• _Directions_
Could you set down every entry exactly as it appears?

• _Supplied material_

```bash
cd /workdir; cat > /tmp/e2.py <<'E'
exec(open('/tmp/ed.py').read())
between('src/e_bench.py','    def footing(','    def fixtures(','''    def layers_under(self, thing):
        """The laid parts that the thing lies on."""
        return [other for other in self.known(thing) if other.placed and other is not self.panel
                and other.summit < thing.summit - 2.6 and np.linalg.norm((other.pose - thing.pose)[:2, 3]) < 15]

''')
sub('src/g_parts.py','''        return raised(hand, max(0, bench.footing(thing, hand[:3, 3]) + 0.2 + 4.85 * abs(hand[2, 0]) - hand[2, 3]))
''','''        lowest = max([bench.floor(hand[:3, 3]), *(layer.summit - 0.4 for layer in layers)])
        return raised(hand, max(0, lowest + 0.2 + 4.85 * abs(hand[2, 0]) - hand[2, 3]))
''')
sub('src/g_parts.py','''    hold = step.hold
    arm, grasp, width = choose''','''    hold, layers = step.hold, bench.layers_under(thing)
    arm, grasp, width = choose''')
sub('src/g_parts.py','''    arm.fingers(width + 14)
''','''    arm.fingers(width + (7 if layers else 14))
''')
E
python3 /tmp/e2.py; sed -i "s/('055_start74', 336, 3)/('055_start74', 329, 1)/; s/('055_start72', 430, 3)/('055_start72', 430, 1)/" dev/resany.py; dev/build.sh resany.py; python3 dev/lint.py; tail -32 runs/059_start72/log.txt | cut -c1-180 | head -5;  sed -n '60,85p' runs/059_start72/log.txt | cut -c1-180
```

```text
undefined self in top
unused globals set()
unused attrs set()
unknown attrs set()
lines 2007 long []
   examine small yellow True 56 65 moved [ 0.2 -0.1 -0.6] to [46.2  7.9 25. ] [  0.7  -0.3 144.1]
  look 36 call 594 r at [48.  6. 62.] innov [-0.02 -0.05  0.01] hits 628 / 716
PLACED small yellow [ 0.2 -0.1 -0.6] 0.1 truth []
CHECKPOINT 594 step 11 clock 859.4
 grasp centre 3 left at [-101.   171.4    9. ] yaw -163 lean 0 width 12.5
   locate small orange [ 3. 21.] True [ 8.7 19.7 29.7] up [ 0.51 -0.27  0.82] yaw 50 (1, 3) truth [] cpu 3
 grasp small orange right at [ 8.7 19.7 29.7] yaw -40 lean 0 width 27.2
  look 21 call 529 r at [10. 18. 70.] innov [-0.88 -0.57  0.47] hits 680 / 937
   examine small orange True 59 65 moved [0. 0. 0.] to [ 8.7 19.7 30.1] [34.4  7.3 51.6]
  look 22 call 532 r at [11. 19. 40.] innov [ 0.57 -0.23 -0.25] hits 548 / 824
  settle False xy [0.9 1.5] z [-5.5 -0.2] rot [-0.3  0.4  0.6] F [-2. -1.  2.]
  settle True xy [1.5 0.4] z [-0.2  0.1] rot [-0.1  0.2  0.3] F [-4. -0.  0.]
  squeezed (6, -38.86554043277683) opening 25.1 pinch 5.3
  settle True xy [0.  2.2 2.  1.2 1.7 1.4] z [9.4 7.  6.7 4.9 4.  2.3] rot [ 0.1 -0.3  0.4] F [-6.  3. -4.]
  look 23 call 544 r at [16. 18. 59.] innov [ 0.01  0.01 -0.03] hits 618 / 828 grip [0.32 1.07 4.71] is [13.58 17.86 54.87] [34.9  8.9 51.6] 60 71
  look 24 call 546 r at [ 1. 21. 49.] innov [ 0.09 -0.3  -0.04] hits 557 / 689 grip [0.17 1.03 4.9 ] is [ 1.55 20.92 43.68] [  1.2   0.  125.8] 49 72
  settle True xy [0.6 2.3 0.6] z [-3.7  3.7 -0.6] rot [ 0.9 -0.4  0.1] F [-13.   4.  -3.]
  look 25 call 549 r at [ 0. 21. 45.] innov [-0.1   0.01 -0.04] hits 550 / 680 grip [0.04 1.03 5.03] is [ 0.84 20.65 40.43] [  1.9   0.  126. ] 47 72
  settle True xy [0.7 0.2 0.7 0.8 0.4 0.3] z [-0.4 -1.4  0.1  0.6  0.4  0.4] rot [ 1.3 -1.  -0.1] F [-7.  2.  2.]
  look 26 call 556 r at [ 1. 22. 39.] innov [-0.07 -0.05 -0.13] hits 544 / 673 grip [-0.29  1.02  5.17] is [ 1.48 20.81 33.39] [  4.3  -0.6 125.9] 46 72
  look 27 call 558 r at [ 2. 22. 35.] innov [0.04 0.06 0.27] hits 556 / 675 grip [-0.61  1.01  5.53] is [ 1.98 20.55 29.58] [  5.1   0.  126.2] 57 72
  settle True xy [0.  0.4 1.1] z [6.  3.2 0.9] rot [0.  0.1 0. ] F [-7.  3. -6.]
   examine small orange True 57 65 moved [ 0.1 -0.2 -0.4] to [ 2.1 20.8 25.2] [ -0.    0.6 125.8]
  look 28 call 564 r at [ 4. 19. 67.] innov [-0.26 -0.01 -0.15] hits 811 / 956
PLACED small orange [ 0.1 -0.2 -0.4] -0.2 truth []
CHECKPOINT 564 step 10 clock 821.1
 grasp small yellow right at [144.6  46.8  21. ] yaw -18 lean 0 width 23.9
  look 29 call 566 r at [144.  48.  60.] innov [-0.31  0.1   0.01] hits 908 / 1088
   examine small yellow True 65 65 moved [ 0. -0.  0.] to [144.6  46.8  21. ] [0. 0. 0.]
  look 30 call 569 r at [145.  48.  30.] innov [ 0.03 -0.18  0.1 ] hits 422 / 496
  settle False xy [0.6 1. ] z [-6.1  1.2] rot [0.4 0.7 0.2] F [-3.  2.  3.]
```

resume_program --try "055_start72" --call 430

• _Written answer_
```bash
cd /workdir; cat > /tmp/e2.py <<'E'
exec(open('/tmp/ed.py').read())
between('src/e_bench.py','    def footing(','    def fixtures(','''    def layers_under(self, thing):
        """The laid parts that the thing lies on."""
        return [other for other in self.known(thing) if other.placed and other is not self.panel
                and other.summit < thing.summit - 2.6 and np.linalg.norm((other.pose - thing.pose)[:2, 3]) < 15]

''')
sub('src/g_parts.py','''        return raised(hand, max(0, bench.footing(thing, hand[:3, 3]) + 0.2 + 4.85 * abs(hand[2, 0]) - hand[2, 3]))
''','''        lowest = max([bench.floor(hand[:3, 3]), *(layer.summit - 0.4 for layer in layers)])
        return raised(hand, max(0, lowest + 0.2 + 4.85 * abs(hand[2, 0]) - hand[2, 3]))
''')
sub('src/g_parts.py','''    hold = step.hold
    arm, grasp, width = choose''','''    hold, layers = step.hold, bench.layers_under(thing)
    arm, grasp, width = choose''')
sub('src/g_parts.py','''    arm.fingers(width + 14)
''','''    arm.fingers(width + (7 if layers else 14))
''')
E
python3 /tmp/e2.py; sed -i "s/('055_start74', 336, 3)/('055_start74', 329, 1)/; s/('055_start72', 430, 3)/('055_start72', 430, 1)/" dev/resany.py; dev/build.sh resany.py; python3 dev/lint.py; tail -32 runs/059_start72/log.txt | cut -c1-180 | head -5;  sed -n '60,85p' runs/059_start72/log.txt | cut -c1-180
```

```text
undefined self in top
unused globals set()
unused attrs set()
unknown attrs set()
lines 2007 long []
   examine small yellow True 56 65 moved [ 0.2 -0.1 -0.6] to [46.2  7.9 25. ] [  0.7  -0.3 144.1]
  look 36 call 594 r at [48.  6. 62.] innov [-0.02 -0.05  0.01] hits 628 / 716
PLACED small yellow [ 0.2 -0.1 -0.6] 0.1 truth []
CHECKPOINT 594 step 11 clock 859.4
 grasp centre 3 left at [-101.   171.4    9. ] yaw -163 lean 0 width 12.5
   locate small orange [ 3. 21.] True [ 8.7 19.7 29.7] up [ 0.51 -0.27  0.82] yaw 50 (1, 3) truth [] cpu 3
 grasp small orange right at [ 8.7 19.7 29.7] yaw -40 lean 0 width 27.2
  look 21 call 529 r at [10. 18. 70.] innov [-0.88 -0.57  0.47] hits 680 / 937
   examine small orange True 59 65 moved [0. 0. 0.] to [ 8.7 19.7 30.1] [34.4  7.3 51.6]
  look 22 call 532 r at [11. 19. 40.] innov [ 0.57 -0.23 -0.25] hits 548 / 824
  settle False xy [0.9 1.5] z [-5.5 -0.2] rot [-0.3  0.4  0.6] F [-2. -1.  2.]
  settle True xy [1.5 0.4] z [-0.2  0.1] rot [-0.1  0.2  0.3] F [-4. -0.  0.]
  squeezed (6, -38.86554043277683) opening 25.1 pinch 5.3
  settle True xy [0.  2.2 2.  1.2 1.7 1.4] z [9.4 7.  6.7 4.9 4.  2.3] rot [ 0.1 -0.3  0.4] F [-6.  3. -4.]
  look 23 call 544 r at [16. 18. 59.] innov [ 0.01  0.01 -0.03] hits 618 / 828 grip [0.32 1.07 4.71] is [13.58 17.86 54.87] [34.9  8.9 51.6] 60 71
  look 24 call 546 r at [ 1. 21. 49.] innov [ 0.09 -0.3  -0.04] hits 557 / 689 grip [0.17 1.03 4.9 ] is [ 1.55 20.92 43.68] [  1.2   0.  125.8] 49 72
  settle True xy [0.6 2.3 0.6] z [-3.7  3.7 -0.6] rot [ 0.9 -0.4  0.1] F [-13.   4.  -3.]
  look 25 call 549 r at [ 0. 21. 45.] innov [-0.1   0.01 -0.04] hits 550 / 680 grip [0.04 1.03 5.03] is [ 0.84 20.65 40.43] [  1.9   0.  126. ] 47 72
  settle True xy [0.7 0.2 0.7 0.8 0.4 0.3] z [-0.4 -1.4  0.1  0.6  0.4  0.4] rot [ 1.3 -1.  -0.1] F [-7.  2.  2.]
  look 26 call 556 r at [ 1. 22. 39.] innov [-0.07 -0.05 -0.13] hits 544 / 673 grip [-0.29  1.02  5.17] is [ 1.48 20.81 33.39] [  4.3  -0.6 125.9] 46 72
  look 27 call 558 r at [ 2. 22. 35.] innov [0.04 0.06 0.27] hits 556 / 675 grip [-0.61  1.01  5.53] is [ 1.98 20.55 29.58] [  5.1   0.  126.2] 57 72
  settle True xy [0.  0.4 1.1] z [6.  3.2 0.9] rot [0.  0.1 0. ] F [-7.  3. -6.]
   examine small orange True 57 65 moved [ 0.1 -0.2 -0.4] to [ 2.1 20.8 25.2] [ -0.    0.6 125.8]
  look 28 call 564 r at [ 4. 19. 67.] innov [-0.26 -0.01 -0.15] hits 811 / 956
PLACED small orange [ 0.1 -0.2 -0.4] -0.2 truth []
CHECKPOINT 564 step 10 clock 821.1
 grasp small yellow right at [144.6  46.8  21. ] yaw -18 lean 0 width 23.9
  look 29 call 566 r at [144.  48.  60.] innov [-0.31  0.1   0.01] hits 908 / 1088
   examine small yellow True 65 65 moved [ 0. -0.  0.] to [144.6  46.8  21. ] [0. 0. 0.]
  look 30 call 569 r at [145.  48.  30.] innov [ 0.03 -0.18  0.1 ] hits 422 / 496
  settle False xy [0.6 1. ] z [-6.1  1.2] rot [0.4 0.7 0.2] F [-3.  2.  3.]
```

resume_program --try "055_start72" --call 430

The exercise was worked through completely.